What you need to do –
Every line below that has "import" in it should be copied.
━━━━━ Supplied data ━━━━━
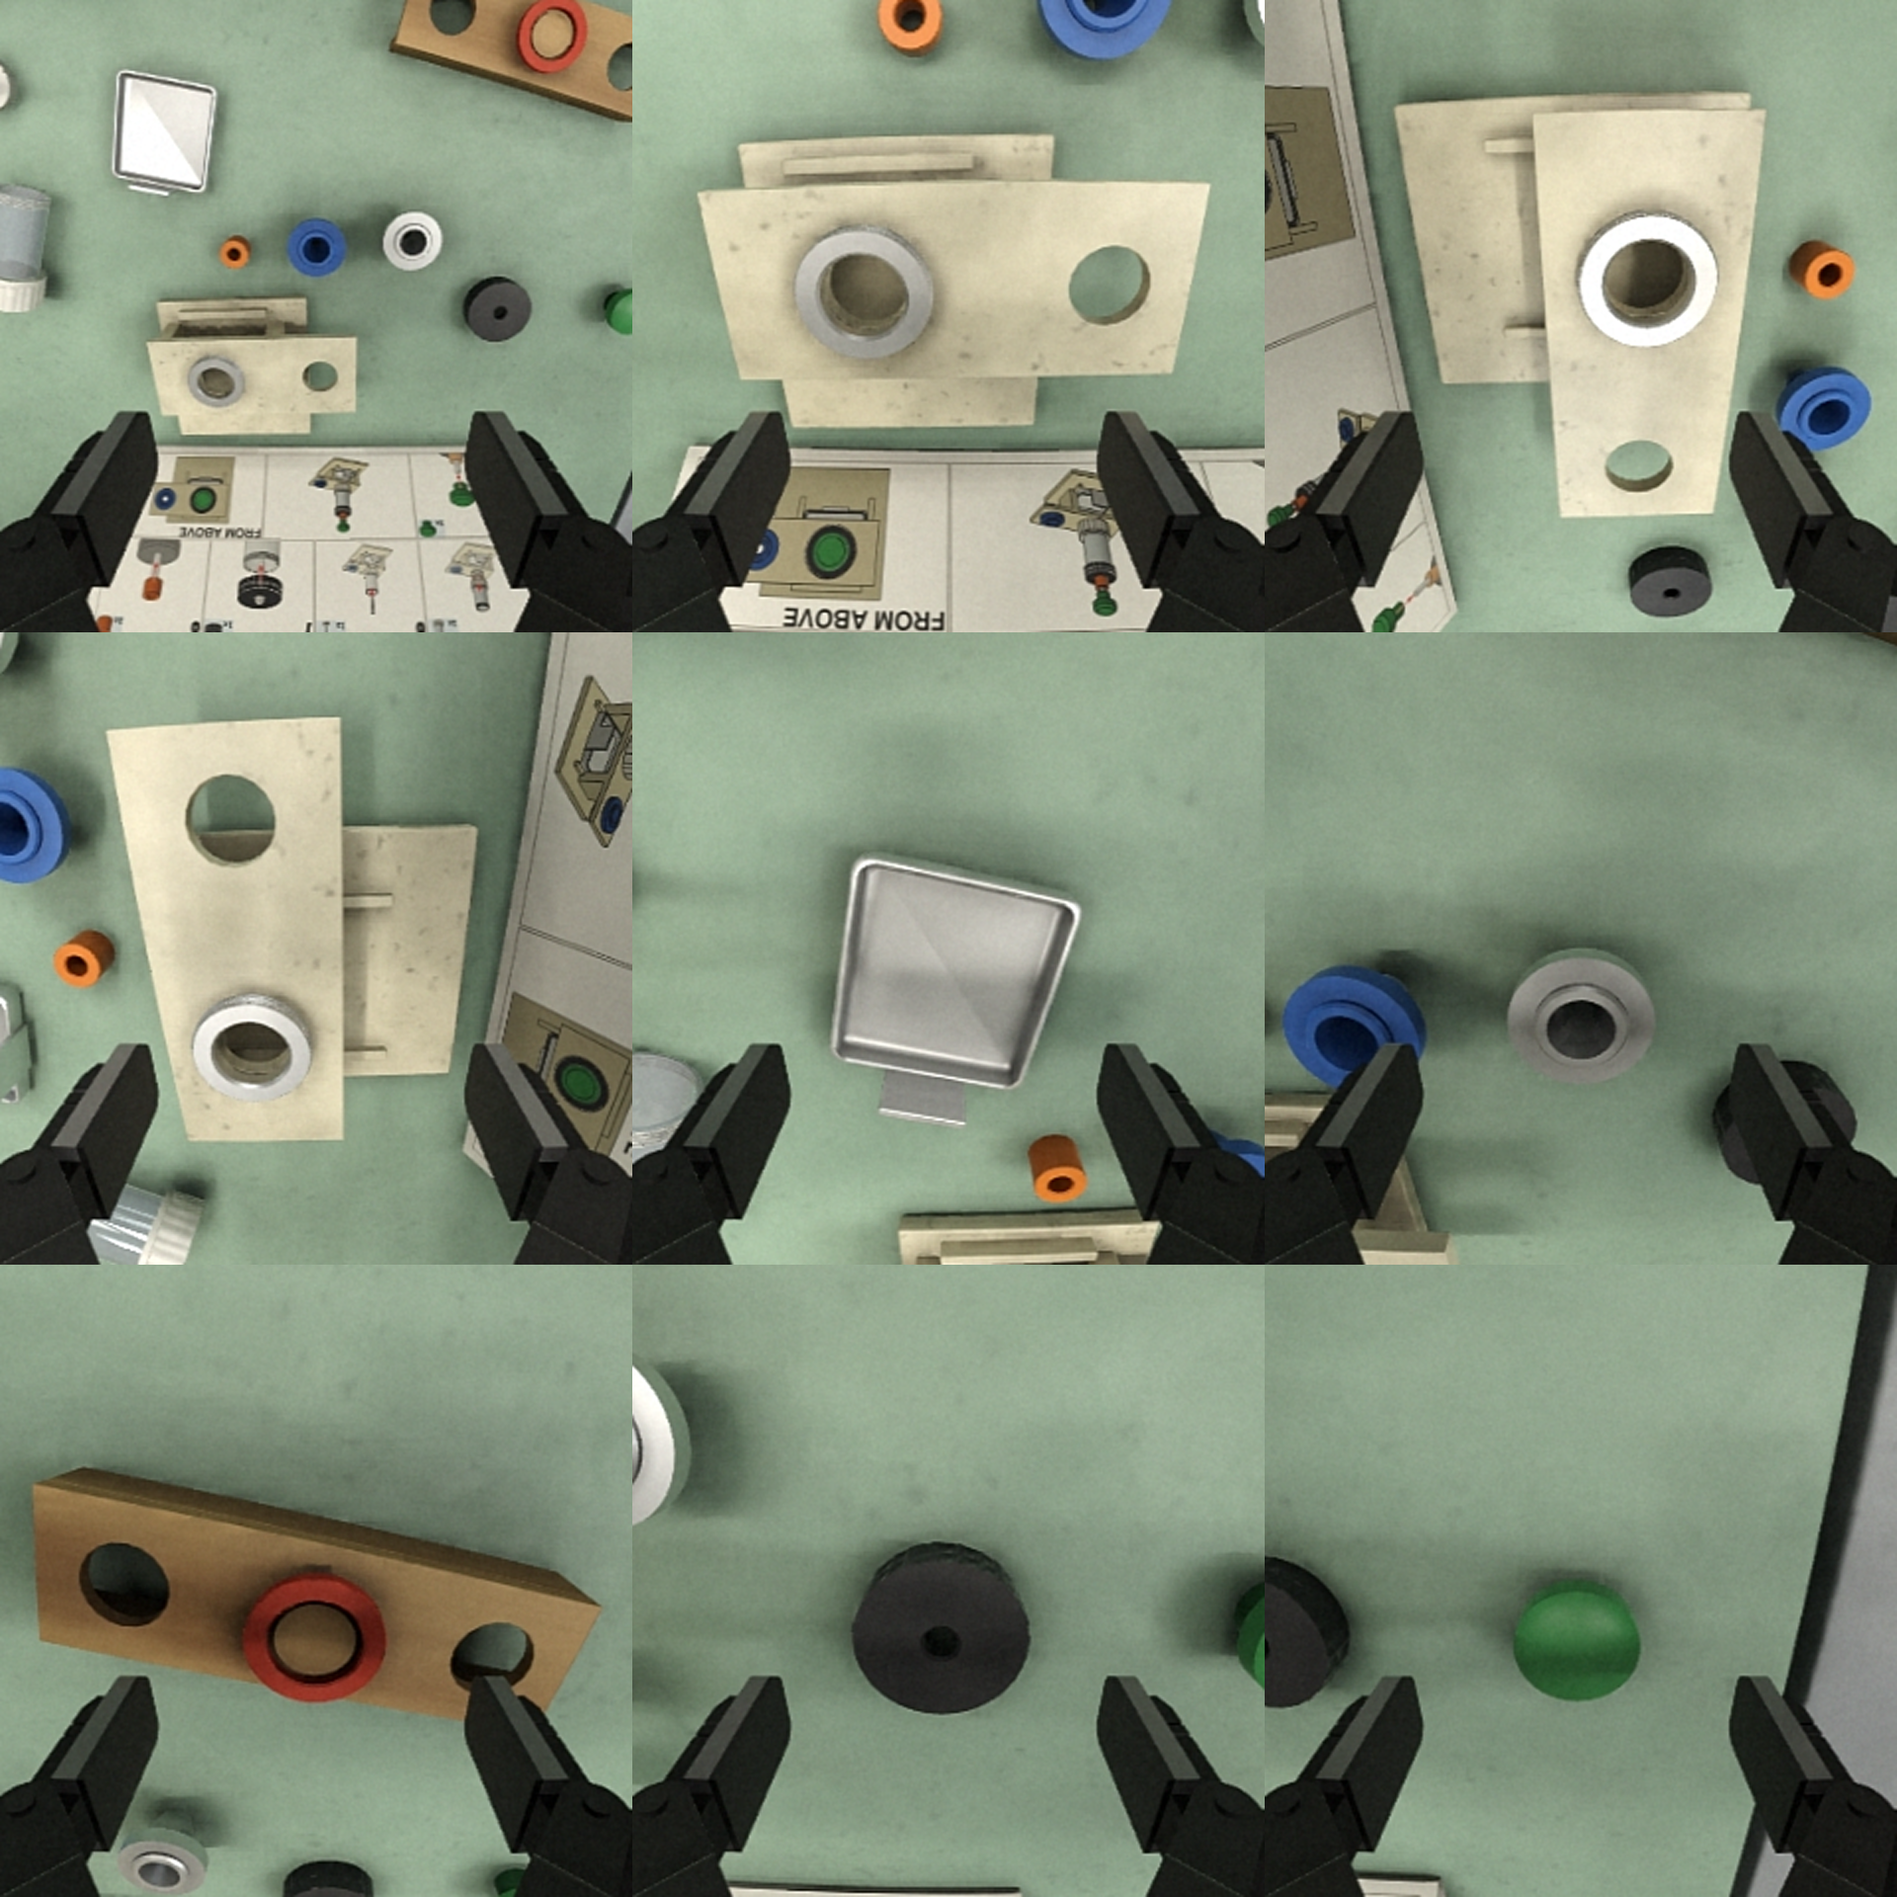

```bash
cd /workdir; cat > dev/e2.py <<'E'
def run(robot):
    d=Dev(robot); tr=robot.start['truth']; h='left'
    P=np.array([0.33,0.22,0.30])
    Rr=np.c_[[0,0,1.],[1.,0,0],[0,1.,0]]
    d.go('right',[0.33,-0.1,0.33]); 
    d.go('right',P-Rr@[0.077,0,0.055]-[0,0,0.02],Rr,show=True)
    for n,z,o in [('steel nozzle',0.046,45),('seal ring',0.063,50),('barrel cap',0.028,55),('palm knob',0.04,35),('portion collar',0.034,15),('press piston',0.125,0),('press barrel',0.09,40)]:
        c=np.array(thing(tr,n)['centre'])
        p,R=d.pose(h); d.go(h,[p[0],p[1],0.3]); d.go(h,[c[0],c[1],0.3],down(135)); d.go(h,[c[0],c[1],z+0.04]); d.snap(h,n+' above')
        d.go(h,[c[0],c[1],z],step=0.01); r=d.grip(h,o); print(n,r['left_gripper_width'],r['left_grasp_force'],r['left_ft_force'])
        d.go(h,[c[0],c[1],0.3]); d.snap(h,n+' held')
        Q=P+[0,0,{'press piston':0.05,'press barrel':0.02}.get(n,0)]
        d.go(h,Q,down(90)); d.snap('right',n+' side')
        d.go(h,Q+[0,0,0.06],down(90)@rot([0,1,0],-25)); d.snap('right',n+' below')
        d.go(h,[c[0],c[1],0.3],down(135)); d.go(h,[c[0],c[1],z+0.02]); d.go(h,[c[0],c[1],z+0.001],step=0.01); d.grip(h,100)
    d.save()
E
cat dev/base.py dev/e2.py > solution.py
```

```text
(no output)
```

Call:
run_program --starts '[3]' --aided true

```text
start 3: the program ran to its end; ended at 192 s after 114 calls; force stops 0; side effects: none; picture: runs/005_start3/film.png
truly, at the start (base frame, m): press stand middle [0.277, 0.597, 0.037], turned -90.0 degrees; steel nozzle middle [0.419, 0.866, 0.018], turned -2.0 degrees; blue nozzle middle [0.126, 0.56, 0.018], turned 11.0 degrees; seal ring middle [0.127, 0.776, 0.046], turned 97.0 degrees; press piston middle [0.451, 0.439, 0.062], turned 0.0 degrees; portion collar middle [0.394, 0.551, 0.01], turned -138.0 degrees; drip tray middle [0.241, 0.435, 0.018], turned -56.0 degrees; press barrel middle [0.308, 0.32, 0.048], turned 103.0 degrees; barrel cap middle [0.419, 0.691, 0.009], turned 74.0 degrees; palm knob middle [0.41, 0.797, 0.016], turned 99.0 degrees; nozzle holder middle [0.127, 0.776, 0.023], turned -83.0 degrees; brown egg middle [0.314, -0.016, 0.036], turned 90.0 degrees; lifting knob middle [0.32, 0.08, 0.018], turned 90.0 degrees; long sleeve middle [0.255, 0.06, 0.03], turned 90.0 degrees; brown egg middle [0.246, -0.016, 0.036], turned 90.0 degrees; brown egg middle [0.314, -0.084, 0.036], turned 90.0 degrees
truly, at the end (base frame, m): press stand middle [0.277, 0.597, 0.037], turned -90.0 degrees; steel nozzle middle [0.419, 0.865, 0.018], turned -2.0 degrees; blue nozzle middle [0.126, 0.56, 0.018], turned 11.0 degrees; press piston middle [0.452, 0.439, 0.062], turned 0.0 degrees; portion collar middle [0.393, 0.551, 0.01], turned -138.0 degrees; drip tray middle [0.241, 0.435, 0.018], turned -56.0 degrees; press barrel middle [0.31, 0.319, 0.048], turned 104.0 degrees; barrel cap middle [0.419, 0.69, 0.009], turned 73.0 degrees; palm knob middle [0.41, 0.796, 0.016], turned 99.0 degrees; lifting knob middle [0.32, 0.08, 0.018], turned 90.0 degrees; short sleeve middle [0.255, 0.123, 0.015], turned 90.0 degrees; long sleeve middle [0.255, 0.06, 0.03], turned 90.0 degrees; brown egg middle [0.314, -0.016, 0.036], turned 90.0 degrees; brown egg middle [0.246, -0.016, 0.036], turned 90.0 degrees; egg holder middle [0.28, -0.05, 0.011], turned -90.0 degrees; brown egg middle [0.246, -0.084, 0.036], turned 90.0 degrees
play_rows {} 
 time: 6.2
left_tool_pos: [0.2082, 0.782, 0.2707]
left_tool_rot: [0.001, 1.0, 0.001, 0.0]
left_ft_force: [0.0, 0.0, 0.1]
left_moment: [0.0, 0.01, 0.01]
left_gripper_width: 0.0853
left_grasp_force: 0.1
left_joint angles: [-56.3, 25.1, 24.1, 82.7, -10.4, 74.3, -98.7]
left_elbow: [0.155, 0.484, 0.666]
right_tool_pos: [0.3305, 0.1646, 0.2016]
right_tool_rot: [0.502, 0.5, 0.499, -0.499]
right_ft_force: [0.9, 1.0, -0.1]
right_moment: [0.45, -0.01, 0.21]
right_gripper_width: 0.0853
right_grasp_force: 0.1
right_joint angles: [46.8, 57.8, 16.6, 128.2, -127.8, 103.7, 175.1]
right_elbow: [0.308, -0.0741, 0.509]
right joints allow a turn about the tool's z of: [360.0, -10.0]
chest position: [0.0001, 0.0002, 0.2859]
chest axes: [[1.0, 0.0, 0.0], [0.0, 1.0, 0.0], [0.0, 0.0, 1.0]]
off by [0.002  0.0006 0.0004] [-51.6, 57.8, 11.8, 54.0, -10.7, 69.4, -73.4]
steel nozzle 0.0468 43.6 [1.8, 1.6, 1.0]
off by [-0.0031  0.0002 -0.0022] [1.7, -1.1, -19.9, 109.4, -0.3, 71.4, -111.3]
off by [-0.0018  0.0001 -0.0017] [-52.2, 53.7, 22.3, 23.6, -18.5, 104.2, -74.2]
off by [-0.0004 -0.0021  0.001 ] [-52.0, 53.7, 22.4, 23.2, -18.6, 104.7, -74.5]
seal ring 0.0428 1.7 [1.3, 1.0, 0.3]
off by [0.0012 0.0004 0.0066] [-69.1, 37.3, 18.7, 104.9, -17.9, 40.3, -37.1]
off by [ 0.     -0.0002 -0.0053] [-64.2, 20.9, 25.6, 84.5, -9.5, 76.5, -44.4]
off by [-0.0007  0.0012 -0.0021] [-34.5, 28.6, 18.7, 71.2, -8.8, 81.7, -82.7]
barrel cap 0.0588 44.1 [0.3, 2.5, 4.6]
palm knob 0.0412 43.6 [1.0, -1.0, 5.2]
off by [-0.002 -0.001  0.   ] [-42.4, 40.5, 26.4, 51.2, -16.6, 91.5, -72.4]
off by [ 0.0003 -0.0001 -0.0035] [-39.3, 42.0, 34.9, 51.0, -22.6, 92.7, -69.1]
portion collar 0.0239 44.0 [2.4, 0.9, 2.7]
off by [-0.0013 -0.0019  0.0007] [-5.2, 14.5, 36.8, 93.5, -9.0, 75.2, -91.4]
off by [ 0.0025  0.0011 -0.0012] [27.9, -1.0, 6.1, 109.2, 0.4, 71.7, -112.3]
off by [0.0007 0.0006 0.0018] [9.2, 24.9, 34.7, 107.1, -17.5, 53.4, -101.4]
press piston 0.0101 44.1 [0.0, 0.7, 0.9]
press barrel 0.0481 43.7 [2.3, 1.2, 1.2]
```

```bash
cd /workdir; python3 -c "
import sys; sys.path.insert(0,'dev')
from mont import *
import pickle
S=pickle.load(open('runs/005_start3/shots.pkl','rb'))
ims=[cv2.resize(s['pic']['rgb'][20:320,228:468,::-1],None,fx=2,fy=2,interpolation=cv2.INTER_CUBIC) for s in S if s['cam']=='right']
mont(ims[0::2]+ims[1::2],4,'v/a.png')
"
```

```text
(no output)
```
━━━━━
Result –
import sys; sys.path.insert(0,'dev')
from mont import *
import pickle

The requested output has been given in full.